The bend cell 2A and the retardation film 2B
The angle between each optical axis and the transmission axis of the first polarizer 10 is 45
°. The cell thickness of the bend cell and the film thickness of the retardation film were as shown in Table 1 according to the present invention. In this example, the theoretical values of the main wavelength of the transmission spectrum with respect to the applied voltage are as shown in Table 2.

[0030]

[Table 1]

[0031]

[Table 2]

When white light is applied from the back side of the wavelength tunable color filter of this embodiment and the applied voltage is changed in the range of 12.6 to 2.3 V by operating the voltage applying device 30, the front side becomes
According to the relationship in Table 2, it can be visually recognized that the color lights of various main wavelengths are transmitted alternately.

[0033]

As described above, according to the present invention, there is an excellent effect that a bandpass filter which can alternately transmit various colors of light by one voltage operation is realized.
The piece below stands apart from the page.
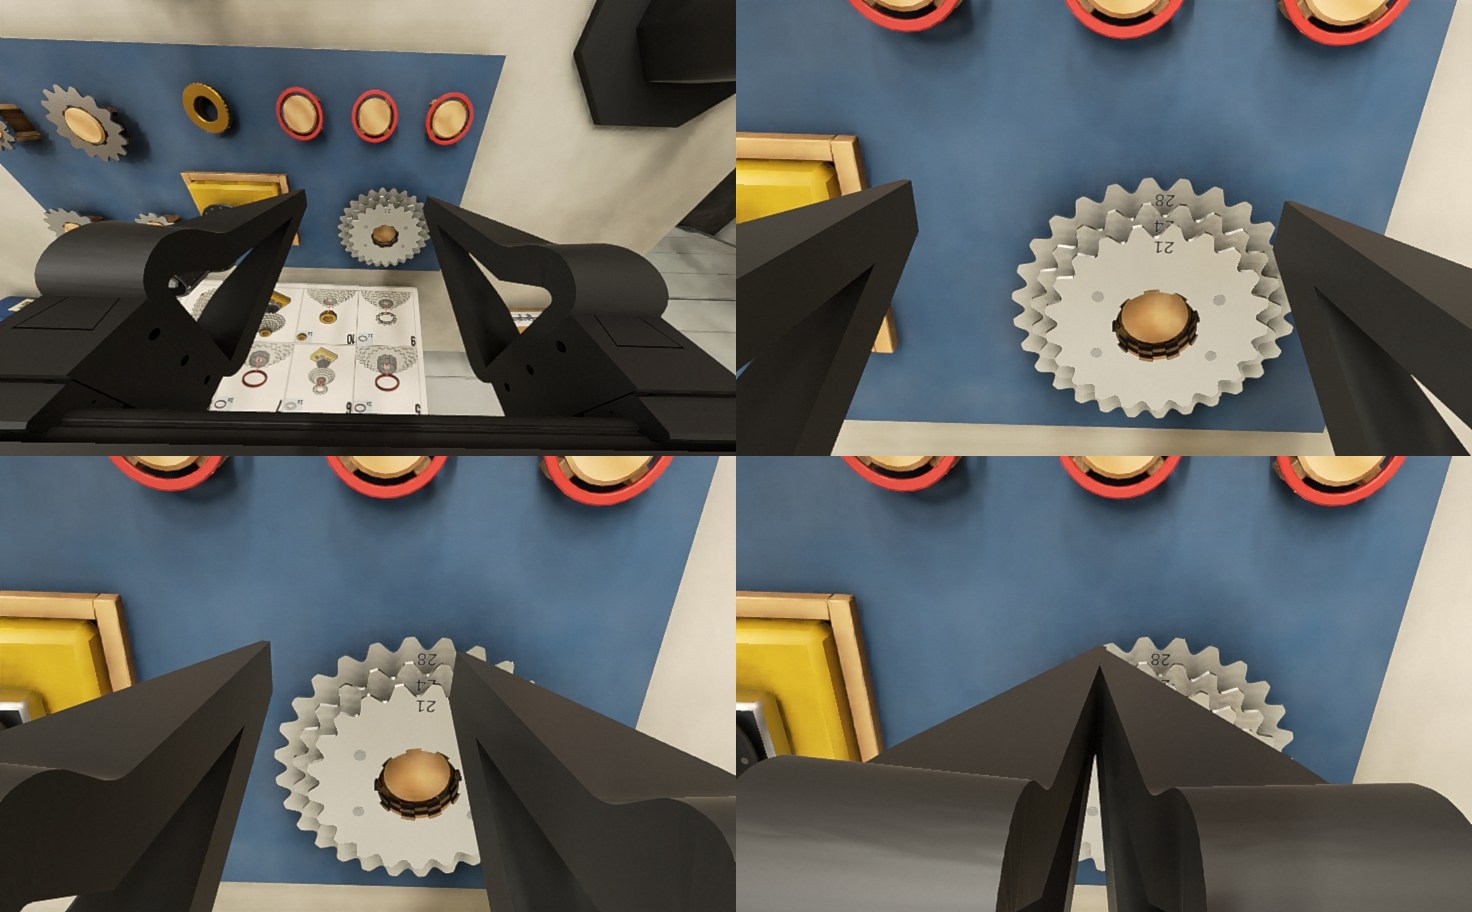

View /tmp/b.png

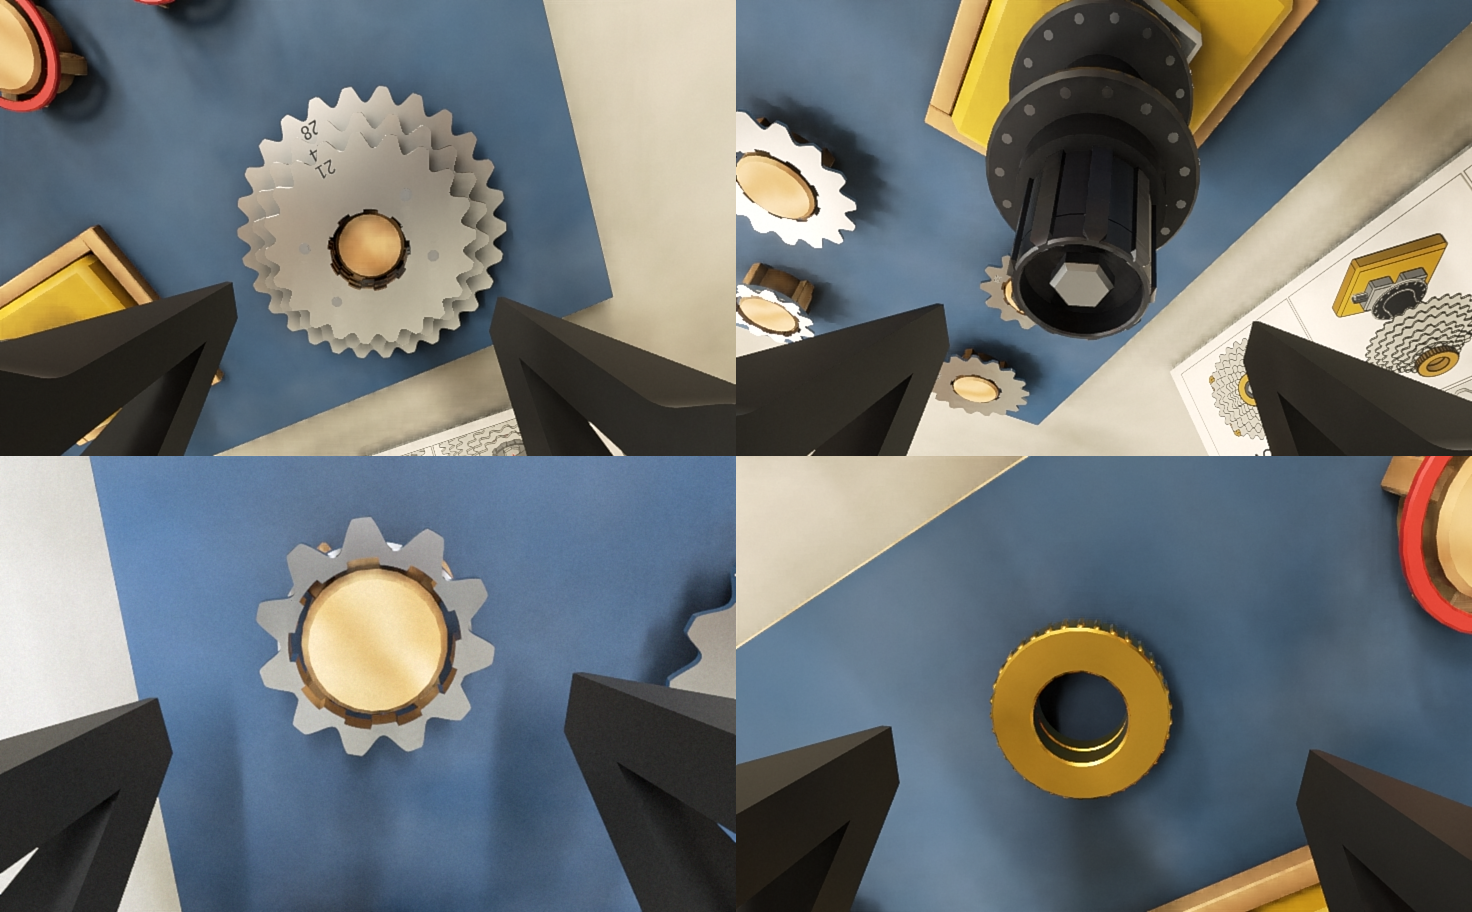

[Brief description of the drawings]

FIG. 1 is a schematic view showing a cell structure of a prototype example of the present invention.

FIG. 2 is a transmission spectrum diagram showing transmission characteristics of a prototype example of the present invention.

FIG. 3 is a schematic diagram showing a cell configuration according to an embodiment of the present invention.

FIG. 4 is a diagram illustrating the principle of a Rio filter.

FIG. 5 is a schematic diagram illustrating a configuration example of a modified liquid crystal Rio filter.

[Explanation of symbols]

 Reference Signs List 1 ECB cell (electric field control birefringent cell) 2 OCB cell 2A bend cell 2B retardation film 10 polarizer (first polarizer) 10A polarizer (second polarizer) 10B polarizer (third polarizer) 11 Birefringent plate (uniaxial crystal) 30 Voltage application device

 ──────────────────────────────────────────────────続 き Continued on the front page (72) Inventor Tetsuya Miyashita 207 23 Matsuya Minami Yagiyama 1-9-9, Yagiyama-Minami, Taihaku-ku, Sendai City, Miyagi Prefecture (72) Inventor Moriyoshi Shinki 31 Matsugaoka, Taihaku-ku, Sendai City, Miyagi Prefecture −10 Matsugaoka Corporation 105 (72) Inventor Hidenori Chiba 4-25-7 Tsurugaya, Miyagino-ku, Sendai City, Miyagi Prefecture F-term (reference) 2H048 AA06 AA12 AA24 AA25 AA26 2H088 EA49 GA02 HA16 HA18 JA09 MA20 2H089 HA30 HA32 QA16 RA07 TA14 TA15

Claims (3)

[Claims] 1. A method according to claim 1, wherein a plurality of ECB cells are arranged between the first and second polarizers, the transmission axes of which are orthogonal to each other, and the optical axis of the cell forms an angle with the transmission axis of the first polarizer. A third polarizer having a transmission axis parallel to the first polarizer at 45 ° is interposed between cells and arranged in the transmission order. The cell thickness in the arrangement order is equal to the common ratio of 2 except for the last. A wavelength tunable color filter using liquid crystal, characterized by a series of rows, wherein the last cell thickness is 1.5 times that of the first cell. 2. The wavelength tunable according to claim 1, wherein the common angle is 22.5 to 67.5 ° instead of the 45 °, the common ratio is 1.6 to 2.4 instead of the common ratio 2, and the common ratio is 1.1 to 1.9 instead of the 1.5 times. Color filters. 3. The tunable color filter according to claim 1, wherein the ECB cell is an OCB cell obtained by superposing a retardation film on a bend cell.